The best AI system successfully completed a measly 2.5 percent of the tasks, according to the research team from Scale AI and the Center for AI Safety, a nonprofit that works to understand risks from AI. That suggests it’ll be some time before AI displaces humans from some jobs. A Yale study released last month concluded that AI has not yet disrupted the labor market in a significant way.
Not a bubble 
AI is still getting smarter
Artificial intelligence technology is still improving rapidly. One measure of that comes from tests that track progress in the complexity of the work that AI can perform, designed by researchers at METR, a nonprofit that studies the limits of AI systems.
The tests challenge AI tools to perform software engineering tasks of increasing difficulty, ranging from those that take humans only a few seconds up to assignments that require many hours of a coder’s time. Measured that way, the length of the tasks that AI models can successfully complete most of the time has increased exponentially for six years, doubling every seven months.
It’s a bubble 
Few companies have deployed AI broadly across their operations …
Businesses could be big business for AI companies — if they actually use the technology. But several surveys have found that while many companies are experimenting with AI tools, few have widely deployed them.
McKinsey reported in November that nearly two-thirds of global businesses adopting AI have not yet scaled the tools across the company.

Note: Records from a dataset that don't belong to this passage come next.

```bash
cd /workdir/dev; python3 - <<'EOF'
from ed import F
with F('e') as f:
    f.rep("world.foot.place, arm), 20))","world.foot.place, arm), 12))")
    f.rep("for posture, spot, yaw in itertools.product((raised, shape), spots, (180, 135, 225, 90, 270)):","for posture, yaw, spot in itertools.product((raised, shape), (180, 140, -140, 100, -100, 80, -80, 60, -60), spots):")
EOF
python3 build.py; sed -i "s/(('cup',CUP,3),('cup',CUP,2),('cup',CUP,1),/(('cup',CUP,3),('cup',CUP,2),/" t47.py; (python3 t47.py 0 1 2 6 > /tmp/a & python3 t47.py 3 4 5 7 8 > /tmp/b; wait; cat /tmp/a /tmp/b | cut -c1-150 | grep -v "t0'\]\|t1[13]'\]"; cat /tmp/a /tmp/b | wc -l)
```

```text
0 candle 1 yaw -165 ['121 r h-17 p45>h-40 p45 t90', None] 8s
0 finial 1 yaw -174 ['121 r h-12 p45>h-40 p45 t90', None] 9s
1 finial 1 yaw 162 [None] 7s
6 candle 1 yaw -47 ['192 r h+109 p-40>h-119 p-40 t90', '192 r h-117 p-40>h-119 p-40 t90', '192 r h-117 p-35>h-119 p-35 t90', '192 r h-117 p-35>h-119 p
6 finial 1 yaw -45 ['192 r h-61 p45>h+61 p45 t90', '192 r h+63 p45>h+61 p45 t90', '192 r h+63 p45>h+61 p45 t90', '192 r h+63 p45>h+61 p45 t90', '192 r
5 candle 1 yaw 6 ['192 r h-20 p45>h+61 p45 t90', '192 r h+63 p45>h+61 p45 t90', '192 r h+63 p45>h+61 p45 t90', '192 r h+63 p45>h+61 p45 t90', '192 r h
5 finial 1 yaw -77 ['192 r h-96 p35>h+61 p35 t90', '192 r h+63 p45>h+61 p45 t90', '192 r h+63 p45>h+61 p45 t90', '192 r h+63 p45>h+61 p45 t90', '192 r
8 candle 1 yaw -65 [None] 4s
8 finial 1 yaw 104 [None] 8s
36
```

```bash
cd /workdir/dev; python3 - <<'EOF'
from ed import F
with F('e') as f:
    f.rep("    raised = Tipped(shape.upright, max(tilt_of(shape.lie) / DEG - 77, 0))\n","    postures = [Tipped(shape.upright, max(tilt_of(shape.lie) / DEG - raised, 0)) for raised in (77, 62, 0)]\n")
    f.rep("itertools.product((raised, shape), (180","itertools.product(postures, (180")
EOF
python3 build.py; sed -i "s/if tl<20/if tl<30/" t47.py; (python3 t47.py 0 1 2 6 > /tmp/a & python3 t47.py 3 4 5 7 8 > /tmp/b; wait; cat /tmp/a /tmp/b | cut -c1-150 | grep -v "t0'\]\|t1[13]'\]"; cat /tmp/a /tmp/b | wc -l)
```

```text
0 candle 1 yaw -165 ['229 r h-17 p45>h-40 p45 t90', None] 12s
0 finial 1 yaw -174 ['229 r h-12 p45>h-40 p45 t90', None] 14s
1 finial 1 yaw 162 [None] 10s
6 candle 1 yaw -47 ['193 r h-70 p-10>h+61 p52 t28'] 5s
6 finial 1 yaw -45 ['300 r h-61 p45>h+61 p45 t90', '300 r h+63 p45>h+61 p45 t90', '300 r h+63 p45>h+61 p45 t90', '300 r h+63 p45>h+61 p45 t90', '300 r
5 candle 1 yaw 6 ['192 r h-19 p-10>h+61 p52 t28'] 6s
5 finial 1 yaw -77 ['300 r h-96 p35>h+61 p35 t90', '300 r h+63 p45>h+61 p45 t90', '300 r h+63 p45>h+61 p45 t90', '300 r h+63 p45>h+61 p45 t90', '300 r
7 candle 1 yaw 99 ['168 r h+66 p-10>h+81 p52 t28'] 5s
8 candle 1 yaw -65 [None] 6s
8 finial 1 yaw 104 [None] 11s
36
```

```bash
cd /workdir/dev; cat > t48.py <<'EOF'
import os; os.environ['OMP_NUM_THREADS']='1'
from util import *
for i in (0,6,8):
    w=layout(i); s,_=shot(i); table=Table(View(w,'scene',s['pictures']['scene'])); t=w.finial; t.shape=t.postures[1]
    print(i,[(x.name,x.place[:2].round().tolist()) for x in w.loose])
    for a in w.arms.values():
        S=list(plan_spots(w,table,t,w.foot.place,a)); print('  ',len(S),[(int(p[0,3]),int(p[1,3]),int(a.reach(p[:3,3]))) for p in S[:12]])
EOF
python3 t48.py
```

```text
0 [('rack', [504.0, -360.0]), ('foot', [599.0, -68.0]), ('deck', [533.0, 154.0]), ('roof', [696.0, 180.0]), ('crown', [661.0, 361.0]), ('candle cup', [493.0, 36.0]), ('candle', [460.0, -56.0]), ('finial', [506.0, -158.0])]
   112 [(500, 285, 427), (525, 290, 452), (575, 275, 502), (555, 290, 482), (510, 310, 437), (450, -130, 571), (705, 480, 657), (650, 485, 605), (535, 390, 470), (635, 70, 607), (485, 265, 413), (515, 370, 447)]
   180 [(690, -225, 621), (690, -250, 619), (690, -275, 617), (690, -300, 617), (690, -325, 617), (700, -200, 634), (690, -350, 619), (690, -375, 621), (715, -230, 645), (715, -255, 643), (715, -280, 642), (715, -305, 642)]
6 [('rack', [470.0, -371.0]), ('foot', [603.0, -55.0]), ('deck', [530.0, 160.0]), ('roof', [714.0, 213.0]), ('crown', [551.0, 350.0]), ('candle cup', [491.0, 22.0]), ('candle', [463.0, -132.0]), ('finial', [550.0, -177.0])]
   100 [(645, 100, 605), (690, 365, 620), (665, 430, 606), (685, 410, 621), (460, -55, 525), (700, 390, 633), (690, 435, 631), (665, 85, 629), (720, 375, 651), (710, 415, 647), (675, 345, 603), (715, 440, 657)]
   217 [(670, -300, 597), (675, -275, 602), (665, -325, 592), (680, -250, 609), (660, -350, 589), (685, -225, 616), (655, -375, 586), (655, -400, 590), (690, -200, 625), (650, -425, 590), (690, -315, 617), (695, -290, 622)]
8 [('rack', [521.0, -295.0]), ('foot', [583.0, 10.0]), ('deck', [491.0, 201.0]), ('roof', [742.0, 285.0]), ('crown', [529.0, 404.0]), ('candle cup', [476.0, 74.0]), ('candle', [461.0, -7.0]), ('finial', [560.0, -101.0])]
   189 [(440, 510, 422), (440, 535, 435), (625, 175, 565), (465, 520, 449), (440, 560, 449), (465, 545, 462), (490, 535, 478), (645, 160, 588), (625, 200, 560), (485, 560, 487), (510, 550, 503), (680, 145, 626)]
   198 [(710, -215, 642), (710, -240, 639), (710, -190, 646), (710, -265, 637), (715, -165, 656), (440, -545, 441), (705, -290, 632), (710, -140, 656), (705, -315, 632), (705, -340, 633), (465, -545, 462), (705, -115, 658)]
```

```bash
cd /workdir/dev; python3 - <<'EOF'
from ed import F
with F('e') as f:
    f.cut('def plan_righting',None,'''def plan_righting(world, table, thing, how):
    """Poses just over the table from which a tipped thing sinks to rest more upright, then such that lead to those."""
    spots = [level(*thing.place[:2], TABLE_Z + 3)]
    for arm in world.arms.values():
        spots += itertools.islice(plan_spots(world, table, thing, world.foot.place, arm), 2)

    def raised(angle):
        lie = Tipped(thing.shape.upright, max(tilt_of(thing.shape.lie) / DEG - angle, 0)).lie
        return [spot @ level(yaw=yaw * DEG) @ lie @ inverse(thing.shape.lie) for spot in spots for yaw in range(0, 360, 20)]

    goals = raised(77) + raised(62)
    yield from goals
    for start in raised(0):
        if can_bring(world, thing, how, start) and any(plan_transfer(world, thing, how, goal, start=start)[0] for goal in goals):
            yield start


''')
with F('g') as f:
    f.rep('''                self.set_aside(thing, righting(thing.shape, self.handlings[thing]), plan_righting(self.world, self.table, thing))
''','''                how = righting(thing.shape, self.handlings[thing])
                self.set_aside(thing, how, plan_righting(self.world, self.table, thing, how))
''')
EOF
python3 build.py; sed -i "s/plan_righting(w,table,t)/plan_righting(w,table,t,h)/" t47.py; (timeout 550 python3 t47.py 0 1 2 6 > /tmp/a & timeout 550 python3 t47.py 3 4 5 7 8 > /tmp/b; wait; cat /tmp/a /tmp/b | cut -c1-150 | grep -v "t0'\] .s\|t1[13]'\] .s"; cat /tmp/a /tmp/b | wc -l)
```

One problem is that when companies give their employees AI tools, many workers don’t want to use them, said Matt Kropp, a Boston Consulting Group executive who works with corporations trying to deploy AI. “We’re humans, we work the way we work,” he said in an interview. “You have to do something to get people to change their habits and behaviors.”
Not a bubble 
… But many more companies are trying to use AI in their businesses
Only a minority of U.S. businesses report using, or planning to use, AI — but the proportion is steadily growing, according to the U.S. Census Bureau.
Srinivas Narayanan, OpenAI’s chief technology officer for business applications, recently said the company has over 1 million business customers. “We’re seeing incredible progress at the rate at which businesses are adapting AI,” he said at a meeting with reporters, predicting that trend would continue.
The health of the AI industry — and the wider U.S. economy — may depend on whether those businesses find enough value in AI tools to spend a lot more on the technology in coming years.